Als ich heute hinaus in die laue Sommernacht trete und meinen Blick auf den Sternenhimmel werfe, wird mir wieder einmal bewusst, wie klein und unbedeutend ein einzelnes Leben doch ist. Seltsamerweise jedoch erfüllt mich diese Erkenntnis mit einer tiefen Zufriedenheit. Was auch immer in diesem Universum geschieht, ich kann es nicht verändern, ich trage nicht die Verantwortung. Es ist ein sehr erleichterndes Gefühl, sich dessen so vollkommen bewusst zu sein. Ich schlage eine Richtung durch meinen kleinen Vorort ein, die keinesfalls zufällig gewählt ist. Ich weiß genau, wohin mich mein Weg durch die mitternächtlichen Straßen führen soll. Rasch laufe ich am Rand des nahen Friedhofs vorbei. Auch wenn ich nicht an Zombies oder dergleichen glaube, erweckt der Gedanke an so viele tote Menschen zu dieser Uhrzeit ein beklemmendes Gefühl in mir. Doch sobald ich die kleine Kapelle am Ende der Straße hinter mir gelassen habe, schlägt diese Beklemmung in euphorische Vorfreude um.
Eine leichte Brise umweht mich und ich fühle mich plötzlich so lebendig wie lange nicht mehr. Fast unmerklich beschleunigen sich meine Schritte und mein Herzschlag in ungleichem Maße.

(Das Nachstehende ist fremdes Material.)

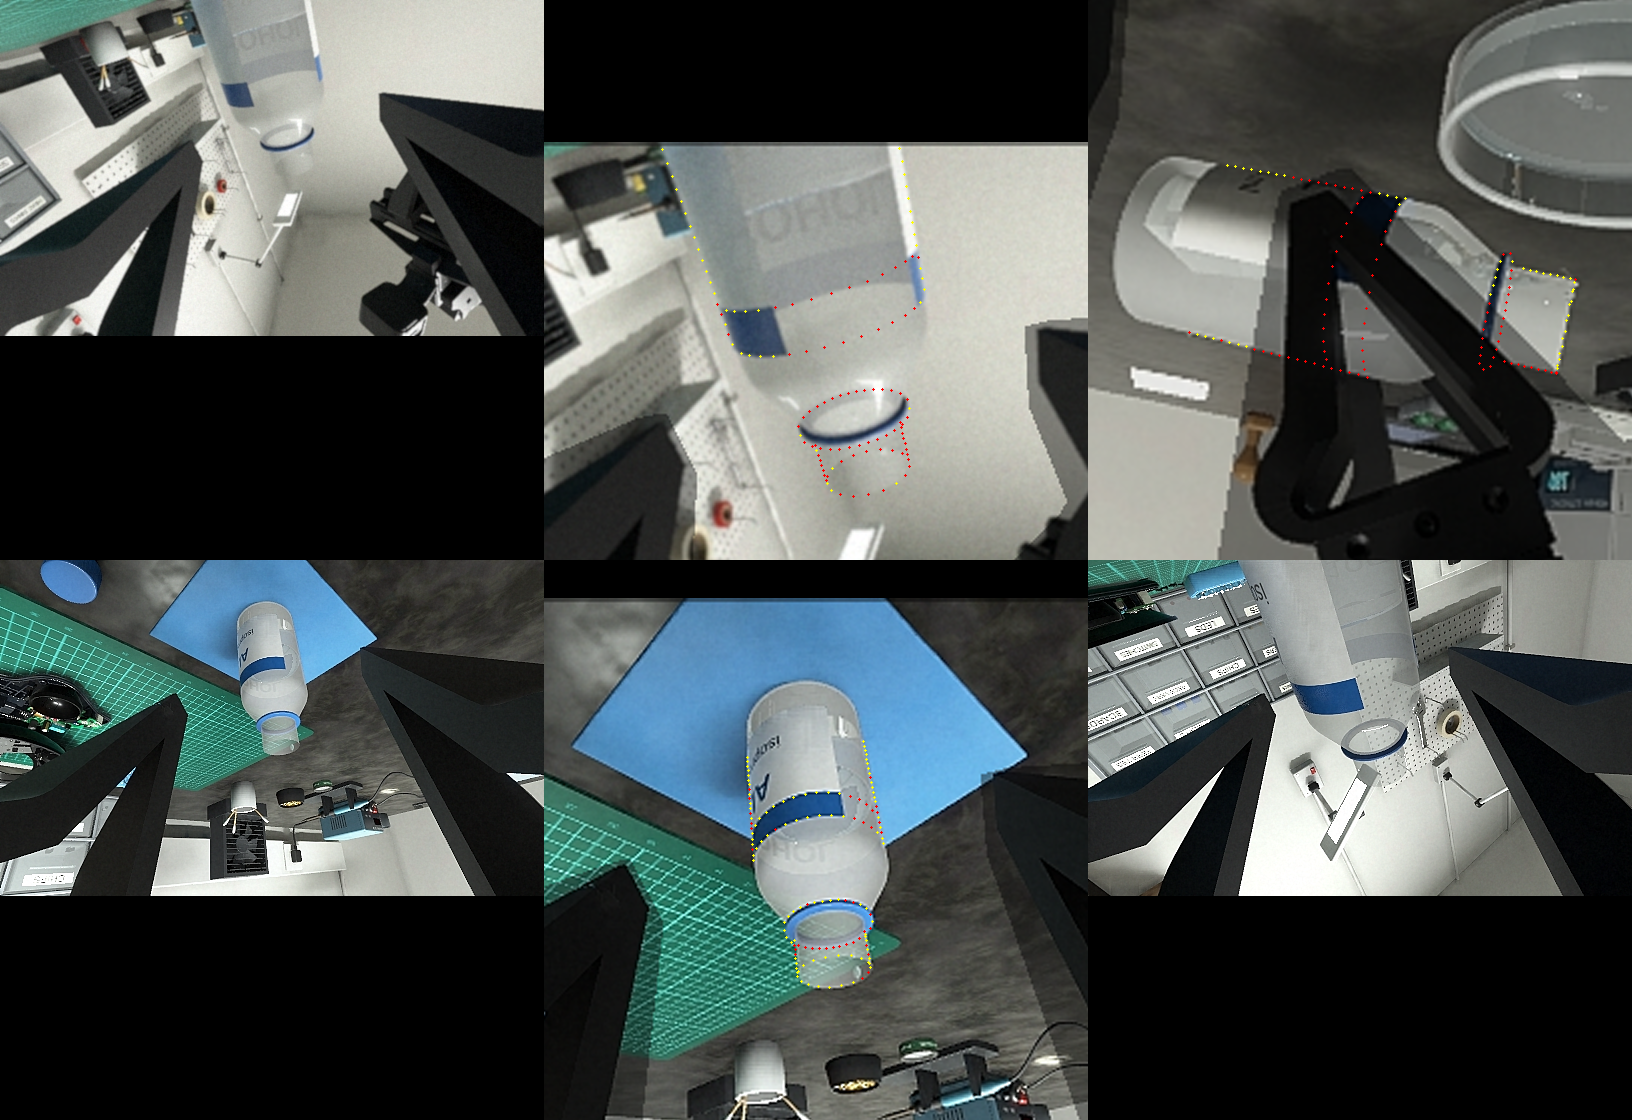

Ein Lächeln erscheint auf meinem Gesicht und ich versinke in Gedanken, so dass ich meine Umgebung kaum mehr wahrnehme. Einige Straßenecken später verfalle ich in einen langsameren Gang. Ich bin fast da. Noch vorbei am nächsten Baum, dann kann ich es sehen. Auf der gegenüberliegenden Straßenseite liegt ein Haus im Dunkeln. Einzig ein Fenster im ersten Stock scheint hell erleuchtet. Ich stehe mit pochendem Herzen hinter einem kleinen Busch und warte. Warte worauf? Erstaunt muss ich feststellen, dass ich es gar nicht weiß. In diesem Moment taucht ein Gesicht in dem Fenster auf. Es ist dein Gesicht. Darauf habe ich gewartet. Du hast deinen Blick zum Himmel gewandt und ich folge ihm in den sternenbedeckten Nachthimmel. In diesem Moment sehe ich, was du siehst. Ich fühle, was du fühlst. Für einen endlos erscheinenden Augenblick sind wir einander tiefer verbunden als wir es sonst je sein könnten. Ich befinde mich nicht mehr draußen auf der Straße. Nein, ich bin ein Teil des Firmaments und ich spüre dich neben mir in der Unendlichkeit des Universums. Dort oben blicken wir beide uns direkt in die Augen und wissen, dass es für immer ist.
Ein vorüberfahrendes Auto reißt mich aus meiner Trance. Bei einem erneuten Blick hoch zu deinem Zimmer muss ich feststellen, dass auch du deinen Blick von der Unendlichkeit abgewandt hast. Nur dein dunkler Haarschopf ist noch zu sehen und ein bläuliches Licht verrät mir, dass dich die unendlichen Weiten des Cyberspace wieder gefangen genommen haben. Ich lasse meine Augen noch ein letztes Mal den schwarzen Nachthimmel sehen und mache mich dann auf den Weg nach Hause. Nun werde ich wieder eine ganze Weile in der Erinnerung leben müssen. In der schmerzhaft schönen Erinnerung, dir so nahe gewesen zu sein, dass alle Grenzen verschwammen, dass wir Eins waren. Auch wenn du bei unserem nächsten Treffen den Anschein erwecken wirst, mich nicht zu kennen, weiß ich, dass auch du es gespürt hast, dass auch du in diesem Augenblick eins geworden bist mit mir und dem unendlichen Universum.

 

Hallo powell,

auch wenn du schreibst, dein Prot wäre glücklich in diesem Moment, klingt deine Geschichte für mich ganz schön einsam. Ein Mensch nähert sich dem Fenster einer Frau, nur um für einen Augenblick mit ihr in den Sternenhimmel zu schauen und zu wissen, dass sie diesen Moment mit ihm teilt.
Ob sie ihn teilt, wissen wir nicht, nur dass er daran glaubt. Das ist traurig.
Es hätte auch beklemmend sein können, eine unerlaubte Aneignung von Nähe, die er sich sucht, eine Intimität, die er sich im Verborgenen ohne ihr Wissen nimmt, auch wenn es nbatürlich weder steafbar ist, mit jemanden in den Himmel zu schauen, noch sich seine Fantasien dazu zu machen.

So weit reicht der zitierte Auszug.